What's UTC? It's a time standard we base civil times zones from, not an actual timezone. Though people often interchange it with Greenwich Mean Time (GMT, an actual timezone), they aren't really the same thing. UTC uses International Atomic Time, which allows seconds to be a consistent quantity of time, whereas timezones (and sundials) are rooted in the time it takes for the Earth to rotate and revolve around the sun. You're probably thinking, like I did, "uh-huh. So?" Although I believe in physics, I didn't stop and think before about how any mass will eventually slow down. The Earth's rotation has been slowing, and that's something, even as software engineers, we end up learning about and having to account for when dealing with time.

new Date() will create a Date for the timezone you are in when you instantiate. I'm going to repeat this because I think it's an important point, "for the timezone you are in."

If you are storing data in more than one timezone, you have to do a few other computations to sync time across timezones. Instead, I like to create currentTime this way:

const currentTime = new Date(Date.now()) .toISOString().

What's that do? .toISOString() returns a formatted string for the date in UTC. There you go, you're in UTC with a date you instantiated somewhere else.

It's good to have consistent practices in how you keep your time data. All times, IMO, should be stored in UTC. Really, just pick one timezone to store all your data and be consistent. Why? It's a bit cleaner.

The backend stores the data (all in respect to the same timezone) and sends it to the user. On the front end, the time conversion should be done based on the user's location. It saves on cognitive load for the user, who may not feel like converting from their home time zone to the timezone they are in (remember when we could travel?).

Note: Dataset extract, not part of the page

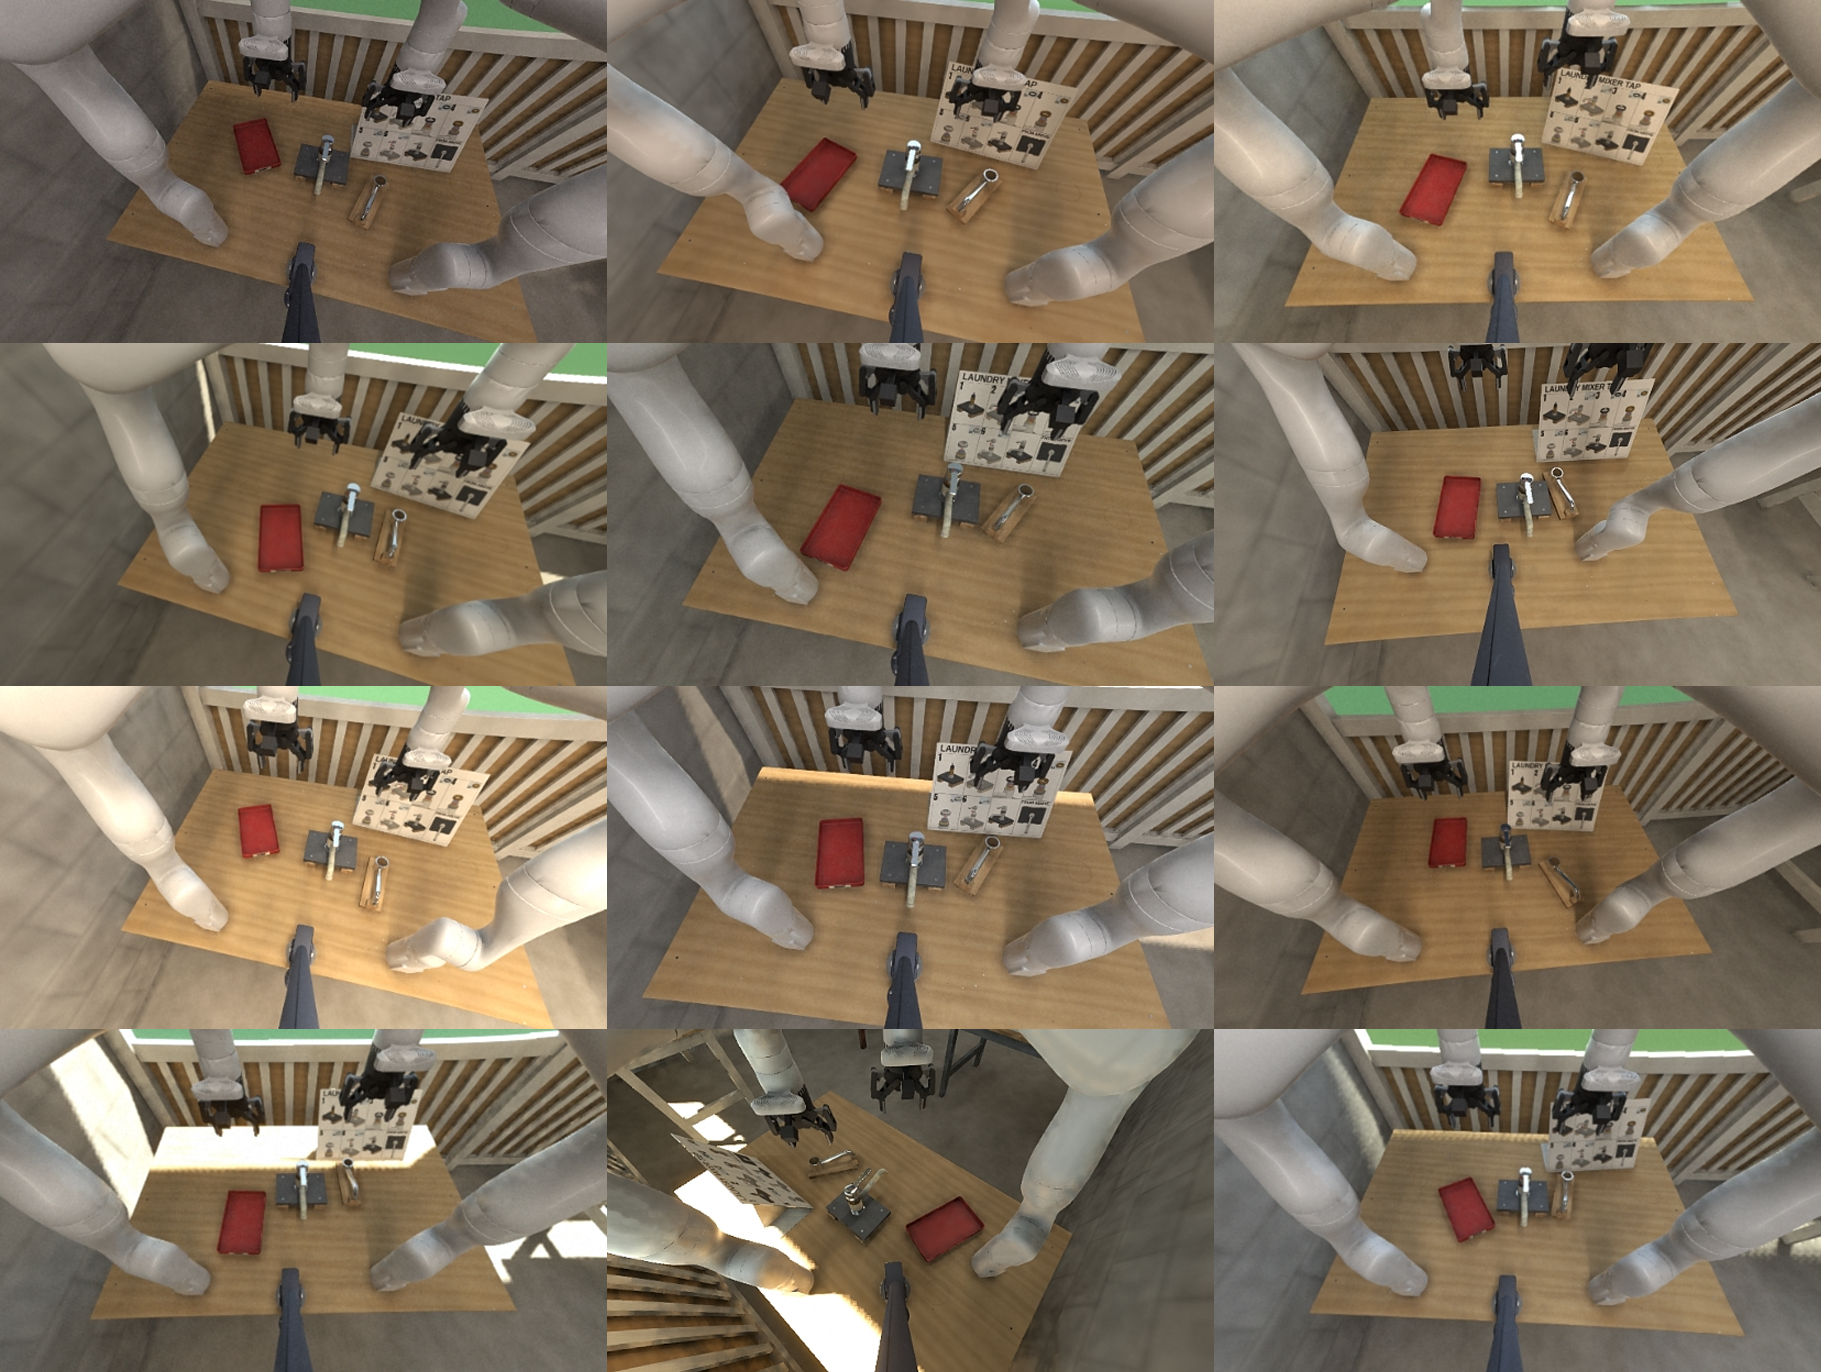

Now, let's say the user inputted their location when they signed up for your app. What happens when they are out of town? If you're relying on the home address of the user to define timezone then this can be a problem. Instead, you can find the timezone of the user device and then convert time. Here's how:

const deviceTZ = () => Intl.DateTimeFormat().resolvedOptions().timeZone

That will give you the actual timezone name, "America/Los_Angeles" for example.

Testing your time and patience

Yes, you should write tests for the data conversions. Testing is how we show verisimilitude, that our code does what we say it's supposed to, and what edge cases we are defensive against. I know, testing isn't always fun to write. For me it makes me wonder if I really thought through what I wrote and how I understand what else is going on. If I'm asking myself that, I probably don't understand that well. And that's an advantage of writing tests.

I wrote tests for time function that used date-fns to help convert a Date in UTC to a user's timezone. No sweat, right? date-fns has their own tests and it shouldn't have been a big deal. Then the tests failed. It really shouldn't have been an issue. The only thing I wrote, really, was getting the user timezone. Seemed to work in my browser console. The problem was how I wrote my expected return in the tests. The server running the tests was in a different timezone, so I had to hardcode the outcome to be an ISO string. It's better to be empirical and hardcode what the expected outcome should be.

In school, one teacher had said that their favorite part about programming was how much you get to learn about the world. Had they not worked in tech, they wouldn't know as much as they do now about time zones and the exceptions around the world to account for. I have a co-worker who specializes in Machine Learning, and they're learning a lot about personality psychology for the product we're creating. I even have a former classmate that works for a pet food company (yup, in tech) and she, too, is learning more than just technology. Time is challenging, but it's fascinating to learn about as a side effect of being a programmer.